Purchasing safe havens during a recession will help your finances to survive the crash successfully. Assets like bonds and treasury bills turn out to be excellent investments.

The best way of making money through your bonds is through interest payments. You receive regular interests, which is based on the bond’s value and interest rate.

It might not always result in a higher return than stocks, but the returns and income from bonds are pretty much guaranteed. However, do not just limit yourself to investing in only bonds.

The biggest plus point about investing in bonds is that you receive a return on the principal. This return is guaranteed, and when the bond term expires, you are just paying that principal. Bonds are huge saviors during a period of economic uncertainty. 

  1. Keep A Lookout For High-Quality Stocks

In normal situations, when the market is not battling recession, high-quality trading stocks would be a difficult task.

These high-quality stocks are often available at relatively lower costs. Being an extremely rare opportunity, you should never miss it at any cost. 

Many investors dump these high-quality stocks due to the fear of recession and falling share prices. 

A great opportunity like this appears very rarely in a lifetime. Investing in these high-quality stocks wouldn’t be possible if it was not for the recession phase. These stocks level up your portfolio score and provide you with a better and higher position in the market.

  1. Invest In Recession-Resistant Industries To Minimize The Risk 

While it might sound strange and not extremely surprising, many companies perform quite well during the recession period. Keep a lookout for these companies.

Adding stocks from these industries will not only ensure the safety of your finances but also leverage your portfolio.

Counter cyclical stocks tend to perform quite well during a market crash because their demands reach new heights when the income level falls or when there is an air of certainty in the economy.

With these industries’ stock price moving opposite to the crashing market prices, these industries become a great and successful investment option.

These industries see an increase in their demands when people cut back on expensive or luxury goods items and seek a certain sense of relief from fear and uncertainty. 

The outperforming generally includes companies like consumer staples, firearm, grocery stores, cosmetic manufactures, funeral services, alcohol manufacturers, discount stores, etc.

Investing in these companies assure you that your investments and financial stand would not be adversely affected by the recession. Your investments are in safe hands.

  1. Invest In Companies Featuring A Strong Balance Sheet

During the recession, an excellent investment strategy would be to invest in companies and industries that have a record of maintaining strong balance sheets and business models despite the recession. Companies like this are less vulnerable and rarely affected by the tightening recession scenario.

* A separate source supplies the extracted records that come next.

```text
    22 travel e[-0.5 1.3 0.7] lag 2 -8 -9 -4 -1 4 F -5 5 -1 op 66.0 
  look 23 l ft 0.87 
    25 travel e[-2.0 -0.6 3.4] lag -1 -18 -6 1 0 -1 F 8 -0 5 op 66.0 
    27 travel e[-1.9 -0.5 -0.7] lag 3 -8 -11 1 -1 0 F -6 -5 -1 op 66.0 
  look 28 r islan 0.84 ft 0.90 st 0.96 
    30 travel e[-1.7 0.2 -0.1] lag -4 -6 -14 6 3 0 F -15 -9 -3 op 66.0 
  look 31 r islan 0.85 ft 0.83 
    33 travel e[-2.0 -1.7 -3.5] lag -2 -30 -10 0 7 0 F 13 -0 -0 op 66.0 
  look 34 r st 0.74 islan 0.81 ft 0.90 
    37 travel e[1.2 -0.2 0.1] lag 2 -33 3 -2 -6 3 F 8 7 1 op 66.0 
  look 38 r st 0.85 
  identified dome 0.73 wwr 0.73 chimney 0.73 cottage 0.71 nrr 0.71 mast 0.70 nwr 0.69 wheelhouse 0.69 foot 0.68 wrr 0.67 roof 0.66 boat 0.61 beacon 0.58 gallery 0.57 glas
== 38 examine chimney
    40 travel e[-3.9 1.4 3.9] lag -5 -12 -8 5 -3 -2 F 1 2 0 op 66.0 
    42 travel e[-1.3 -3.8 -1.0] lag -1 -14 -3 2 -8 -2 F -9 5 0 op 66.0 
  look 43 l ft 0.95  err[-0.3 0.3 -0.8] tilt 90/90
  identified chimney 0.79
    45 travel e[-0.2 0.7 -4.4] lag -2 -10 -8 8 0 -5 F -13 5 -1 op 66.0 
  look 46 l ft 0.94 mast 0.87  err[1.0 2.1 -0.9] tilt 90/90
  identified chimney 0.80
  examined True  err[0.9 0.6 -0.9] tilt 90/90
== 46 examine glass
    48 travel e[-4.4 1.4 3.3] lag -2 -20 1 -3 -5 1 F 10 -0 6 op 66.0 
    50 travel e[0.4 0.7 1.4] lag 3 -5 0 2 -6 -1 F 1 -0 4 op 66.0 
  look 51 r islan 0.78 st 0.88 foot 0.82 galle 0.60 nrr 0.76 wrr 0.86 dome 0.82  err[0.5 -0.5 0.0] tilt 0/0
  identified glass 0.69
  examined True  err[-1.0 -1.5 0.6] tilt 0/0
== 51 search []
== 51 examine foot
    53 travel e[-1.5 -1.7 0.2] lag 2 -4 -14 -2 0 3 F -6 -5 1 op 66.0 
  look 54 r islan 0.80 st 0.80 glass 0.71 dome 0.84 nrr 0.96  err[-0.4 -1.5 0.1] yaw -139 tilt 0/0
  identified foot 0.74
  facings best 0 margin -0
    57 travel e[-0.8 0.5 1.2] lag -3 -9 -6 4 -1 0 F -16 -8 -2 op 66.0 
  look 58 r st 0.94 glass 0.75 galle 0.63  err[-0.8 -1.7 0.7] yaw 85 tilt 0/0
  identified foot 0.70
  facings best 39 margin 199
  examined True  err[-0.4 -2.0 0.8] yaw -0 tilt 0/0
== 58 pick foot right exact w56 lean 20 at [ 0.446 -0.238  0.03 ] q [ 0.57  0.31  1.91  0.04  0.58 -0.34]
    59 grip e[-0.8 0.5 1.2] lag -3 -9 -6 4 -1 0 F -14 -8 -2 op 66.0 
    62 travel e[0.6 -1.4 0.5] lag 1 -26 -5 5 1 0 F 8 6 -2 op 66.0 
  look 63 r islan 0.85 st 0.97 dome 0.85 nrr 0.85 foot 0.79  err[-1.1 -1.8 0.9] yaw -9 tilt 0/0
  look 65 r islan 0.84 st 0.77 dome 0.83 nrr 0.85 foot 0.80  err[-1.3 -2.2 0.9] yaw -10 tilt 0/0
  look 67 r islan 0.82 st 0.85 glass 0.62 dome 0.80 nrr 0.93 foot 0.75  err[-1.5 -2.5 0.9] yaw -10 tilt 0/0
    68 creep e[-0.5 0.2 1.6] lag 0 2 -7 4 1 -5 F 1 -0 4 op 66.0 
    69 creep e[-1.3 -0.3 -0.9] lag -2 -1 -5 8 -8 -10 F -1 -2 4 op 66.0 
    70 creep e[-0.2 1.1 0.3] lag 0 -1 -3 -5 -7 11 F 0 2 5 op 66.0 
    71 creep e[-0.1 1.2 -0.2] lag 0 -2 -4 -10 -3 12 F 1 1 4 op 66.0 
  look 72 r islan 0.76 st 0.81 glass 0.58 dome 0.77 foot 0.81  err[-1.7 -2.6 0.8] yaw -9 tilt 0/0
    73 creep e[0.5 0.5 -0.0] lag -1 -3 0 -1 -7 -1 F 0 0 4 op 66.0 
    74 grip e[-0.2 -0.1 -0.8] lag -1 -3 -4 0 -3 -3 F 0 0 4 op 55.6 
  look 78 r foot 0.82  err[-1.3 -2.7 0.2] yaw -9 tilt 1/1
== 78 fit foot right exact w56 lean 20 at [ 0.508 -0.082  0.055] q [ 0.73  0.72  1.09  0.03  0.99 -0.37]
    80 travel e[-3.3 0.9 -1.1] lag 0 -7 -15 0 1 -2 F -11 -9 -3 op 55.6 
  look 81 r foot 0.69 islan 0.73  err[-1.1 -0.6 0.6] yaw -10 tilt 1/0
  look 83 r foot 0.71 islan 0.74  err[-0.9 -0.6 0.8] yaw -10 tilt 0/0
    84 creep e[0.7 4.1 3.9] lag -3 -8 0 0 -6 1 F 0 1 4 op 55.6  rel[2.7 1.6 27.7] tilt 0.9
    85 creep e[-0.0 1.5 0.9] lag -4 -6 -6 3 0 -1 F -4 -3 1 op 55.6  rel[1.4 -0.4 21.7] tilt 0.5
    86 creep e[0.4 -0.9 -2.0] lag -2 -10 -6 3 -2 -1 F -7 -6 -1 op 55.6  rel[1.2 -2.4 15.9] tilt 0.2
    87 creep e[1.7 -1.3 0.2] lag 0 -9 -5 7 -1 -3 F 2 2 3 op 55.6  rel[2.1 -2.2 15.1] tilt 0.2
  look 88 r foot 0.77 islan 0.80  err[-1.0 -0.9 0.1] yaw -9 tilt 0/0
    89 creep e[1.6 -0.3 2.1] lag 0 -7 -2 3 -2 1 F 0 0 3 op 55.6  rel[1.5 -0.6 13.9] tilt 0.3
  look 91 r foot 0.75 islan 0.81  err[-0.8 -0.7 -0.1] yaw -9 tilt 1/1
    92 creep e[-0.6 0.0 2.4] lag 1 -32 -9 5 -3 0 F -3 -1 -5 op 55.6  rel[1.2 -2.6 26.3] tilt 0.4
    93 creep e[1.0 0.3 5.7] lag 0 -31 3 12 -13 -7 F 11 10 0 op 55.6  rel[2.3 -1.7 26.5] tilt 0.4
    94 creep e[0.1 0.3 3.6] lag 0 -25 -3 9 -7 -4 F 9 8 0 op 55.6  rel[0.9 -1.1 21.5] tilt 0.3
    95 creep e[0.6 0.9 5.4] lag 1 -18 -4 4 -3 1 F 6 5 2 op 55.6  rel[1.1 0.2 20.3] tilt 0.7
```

Some of the companies that fall under this category are a part of industries like utilities, defense stocks, and basic food conglomerates. Make sure to study a company’s financial report in depth before investing, especially during a risky time like a recession.

Like we trust and use brands with high performing ability and safety features, investing in high performing companies during a hard time like a recession will guarantee guaranteed safety from the consequences of a bad recession period.

To Sum Up

19 October 1987 witnessed the biggest stock market drop in history with a one day drop of 508 points. However, many investors took advantage of the situation and improved their stand in the market by deploying some of the investment strategies mentioned above.

The economic boom soon overcomes the hard-hitting and ugly recession. The phase where the economy is moving from recession to recovery is when investors should revamp their strategies.

This transition period is a very favorable time for investments. The market is characterized by a rising growth rate and low-income rates. 

With the market recovering from the recession to a much better version of itself, the easy money conditions turn out to be extremely favorable and beneficial for the individuals who faced the recession’s blow.